La première partie du livre décrit « ce qui ne va pas » dans ces exploitations qui souffrent de beaucoup d’insuffisances les empêchant de produire mieux, d’avoir des revenus garantis. Il ne s’agit pas de demander à un jeune d’aimer seulement sa famille et de s’asseoir à ne rien faire parce qu’il n’y a rien à faire ! Non, ce que nous proposons d’abord, c’est qu’il ait des politiques d’investissements qui permettent à l’agriculture d’être rentable pour ceux qui la font vivre et pour la société. C’est à cette condition seulement qu’un jeune trouvera sa place.
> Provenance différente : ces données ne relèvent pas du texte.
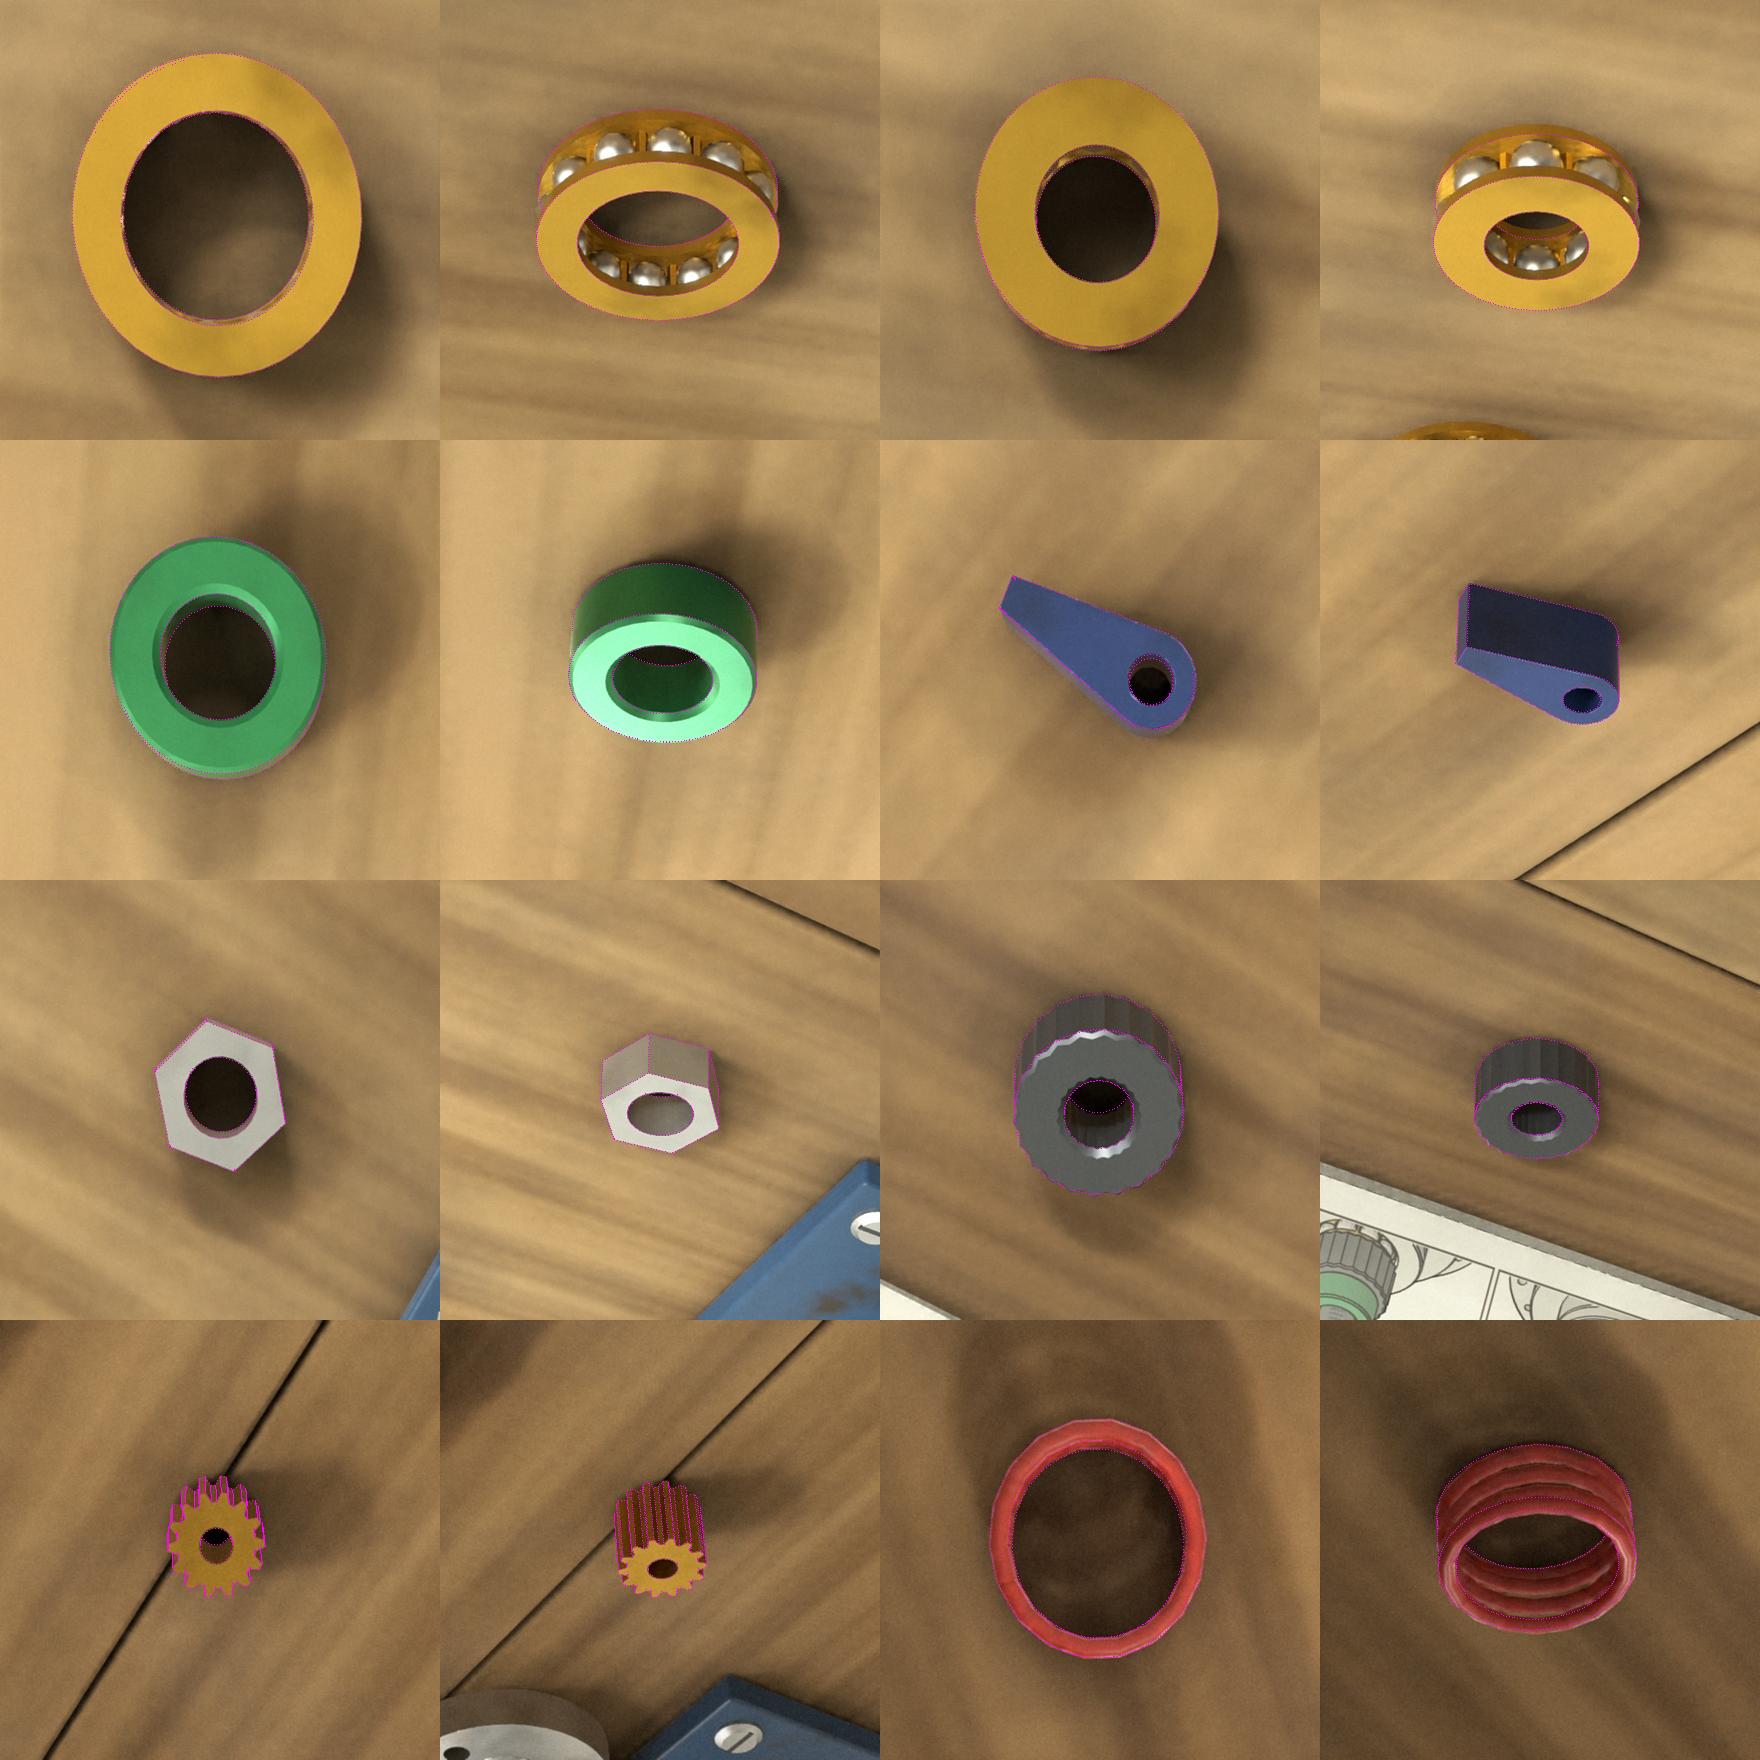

C’est pourquoi nous avons demandé des politiques agricoles, des investissements publics, la sécurisation des revenus, la garantie des emplois, etc. Ce sont des éléments non négociables et il faudrait nous battre pour réaliser ces objectifs.
Malheureusement, aujourd’hui, il n’y a pas de possibilités pour un jeune de se projeter dans l’agriculture : les taux de crédit sont très élevés ; il n’y a pas de crédit à long terme ; il n’y a pas de fonds d’accompagnement pour les jeunes, comme ça se passe dans beaucoup de parties du monde. Nous, en tant que parents, nous souhaitons que les jeunes soient sensibles à ces problèmes pour qu’on se batte ensemble. Vous savez, les solutions de la vie ce n’est pas seulement d’abandonner là où c’est difficile. La vie dans les villes n’est pas plus facile. En ce qui concerne les jeunes qui ne souhaitent pas vivre en campagne, il faudrait qu’ils me disent ce qu’ils trouvent en ville.
Bien entendu, nous acceptons la liberté de choix de vie. Dans mon livre, je dis tout simplement qu’il n’y a pas de conditions optimales aujourd’hui pour qu’un jeune soit attiré par un emploi en milieu rural. Notre combat au sein du ROPPA consiste à changer cela.
Vous dites, on ne peut pas mobiliser les jeunes en leur disant que leur seul espoir c’est d’être un peu moins pauvre. Pourtant, aujourd'hui, tout le système d’aide international tourne autour de cet objectif. Vous critiquez aussi les gouvernements africains de trop tendre la main, de ne pas avoir financé le NEPAD eux-mêmes. Dambisa Moyo dans son livre « Dead Aid » va plus loin en affirmant que l’aide a intoxiqué l’Afrique, qu’elle a été nuisible. La suivez-vous ?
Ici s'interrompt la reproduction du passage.